In the science education literature, (science) museums frequently are listed among the places where “informal” science learning may occur. In a strong sense, however, science museums, as museums generally, are not informal places at all. They are institutions in which people with various backgrounds—that may, but do not have to include, education degrees—organize exhibits with specific science concepts, forms of engagement, and display designs in view. The formal-informal dichotomy may actually not be appropriate when used to characterize school-museum relations. It is in this direction that Justin Dillon argues in “Beyond Formal and Informal.”

In chapter 5, “Beyond Formal and Informal,” Dillon encourages readers to rethink the use of formal and informal as descriptors of both learning and learning contexts. This is not a new argument, although it continues to be necessary to make it as the term “informal learning” still occurs in policy documents and educational materials. This chapter takes a critical look at the relationship, theoretically and practically, between science in the classroom and science outside—whether that is on school grounds, in museums, or in homes.
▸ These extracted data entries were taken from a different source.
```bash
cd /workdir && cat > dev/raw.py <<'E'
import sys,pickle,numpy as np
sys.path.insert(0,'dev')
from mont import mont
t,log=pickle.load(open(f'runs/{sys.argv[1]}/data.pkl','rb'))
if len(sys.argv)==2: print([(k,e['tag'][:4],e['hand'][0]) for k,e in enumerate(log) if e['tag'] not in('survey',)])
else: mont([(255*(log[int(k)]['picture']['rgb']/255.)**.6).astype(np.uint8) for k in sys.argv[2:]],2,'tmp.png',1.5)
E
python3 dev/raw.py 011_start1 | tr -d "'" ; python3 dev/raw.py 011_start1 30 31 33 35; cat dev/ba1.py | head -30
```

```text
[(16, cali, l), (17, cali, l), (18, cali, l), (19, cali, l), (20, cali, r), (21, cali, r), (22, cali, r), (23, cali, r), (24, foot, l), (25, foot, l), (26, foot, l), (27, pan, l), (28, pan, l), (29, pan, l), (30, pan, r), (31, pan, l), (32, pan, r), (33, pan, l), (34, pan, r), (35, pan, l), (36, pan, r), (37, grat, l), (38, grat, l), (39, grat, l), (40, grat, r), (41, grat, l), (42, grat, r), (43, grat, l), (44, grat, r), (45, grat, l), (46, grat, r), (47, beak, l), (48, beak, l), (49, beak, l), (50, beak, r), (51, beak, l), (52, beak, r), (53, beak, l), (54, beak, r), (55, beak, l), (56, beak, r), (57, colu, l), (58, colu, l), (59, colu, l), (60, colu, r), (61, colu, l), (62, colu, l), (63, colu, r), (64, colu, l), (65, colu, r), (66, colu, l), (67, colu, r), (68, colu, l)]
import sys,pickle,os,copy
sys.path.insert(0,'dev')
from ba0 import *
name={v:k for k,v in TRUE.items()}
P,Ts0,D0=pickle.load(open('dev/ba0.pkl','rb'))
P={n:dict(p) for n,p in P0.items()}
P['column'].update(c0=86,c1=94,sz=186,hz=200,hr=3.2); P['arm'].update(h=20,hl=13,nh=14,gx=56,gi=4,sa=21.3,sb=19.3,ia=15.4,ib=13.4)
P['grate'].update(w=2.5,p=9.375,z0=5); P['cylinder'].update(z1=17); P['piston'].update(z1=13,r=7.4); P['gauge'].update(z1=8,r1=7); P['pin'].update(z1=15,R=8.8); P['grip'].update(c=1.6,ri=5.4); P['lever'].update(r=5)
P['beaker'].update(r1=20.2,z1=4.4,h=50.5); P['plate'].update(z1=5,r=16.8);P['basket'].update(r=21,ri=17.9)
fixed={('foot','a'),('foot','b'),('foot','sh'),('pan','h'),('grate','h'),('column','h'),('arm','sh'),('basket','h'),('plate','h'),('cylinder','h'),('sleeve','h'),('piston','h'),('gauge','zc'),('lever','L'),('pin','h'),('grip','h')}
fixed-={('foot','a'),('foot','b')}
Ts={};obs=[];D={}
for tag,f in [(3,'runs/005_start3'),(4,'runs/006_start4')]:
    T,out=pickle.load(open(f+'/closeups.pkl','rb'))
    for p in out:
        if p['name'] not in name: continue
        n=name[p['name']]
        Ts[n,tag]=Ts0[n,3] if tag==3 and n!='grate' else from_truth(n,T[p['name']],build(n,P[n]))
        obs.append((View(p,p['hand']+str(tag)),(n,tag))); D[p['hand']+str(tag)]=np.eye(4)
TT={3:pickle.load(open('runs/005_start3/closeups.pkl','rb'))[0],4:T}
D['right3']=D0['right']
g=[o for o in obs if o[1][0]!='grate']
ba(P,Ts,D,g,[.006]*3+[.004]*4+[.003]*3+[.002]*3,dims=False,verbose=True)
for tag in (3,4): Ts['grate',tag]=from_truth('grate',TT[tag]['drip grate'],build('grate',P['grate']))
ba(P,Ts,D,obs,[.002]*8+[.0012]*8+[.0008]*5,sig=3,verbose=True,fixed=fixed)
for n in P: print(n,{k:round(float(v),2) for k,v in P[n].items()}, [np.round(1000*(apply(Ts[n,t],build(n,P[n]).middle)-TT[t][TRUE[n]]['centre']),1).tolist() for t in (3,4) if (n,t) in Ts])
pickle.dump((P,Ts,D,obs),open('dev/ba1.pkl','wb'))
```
In some cases, learning beyond the classroom reinforces existing understanding of scientific concepts; in other cases, it extends and challenges it. More recently the notion of a blended pedagogy—taking the best of school and museum education has emerged. What this blended pedagogy might look like is discussed in a number of contexts. Finally, the possibility of a convergence between science and environmental education through ICT-supported citizen science is discussed with a focus on breaking down the notion of formal/informal science education.

Readers will notice that despite the different approaches the authors of this section take, there are some important currents crossing them, which may be emphasized in one chapter but only implicit in another. Thus, for example, the idea of free choice underlies all chapters but is foregrounded in Martin’s chapter. Free choice is in fact one of the fundamental human conditions that comes with the division of labor mentioned earlier: It does not matter where and in which way we contribute to generalized societal conditions (e.g., being farmers producing grain or vegetables), we assure expansion and control over our own personal conditions. However we contribute in productive activity, we secure the resources required to meet our personal needs. The content of the choice is free—although not choice itself—and even if we do not choose, we make a choice. To engage directly with science or to engage with someone knowledgeable in science are but two of the many possibilities we have in life. But there needs to be the possibility of deciding whether to engage with science at all—lest we become inconsistent with the democratic ideals underlying free-choice learning.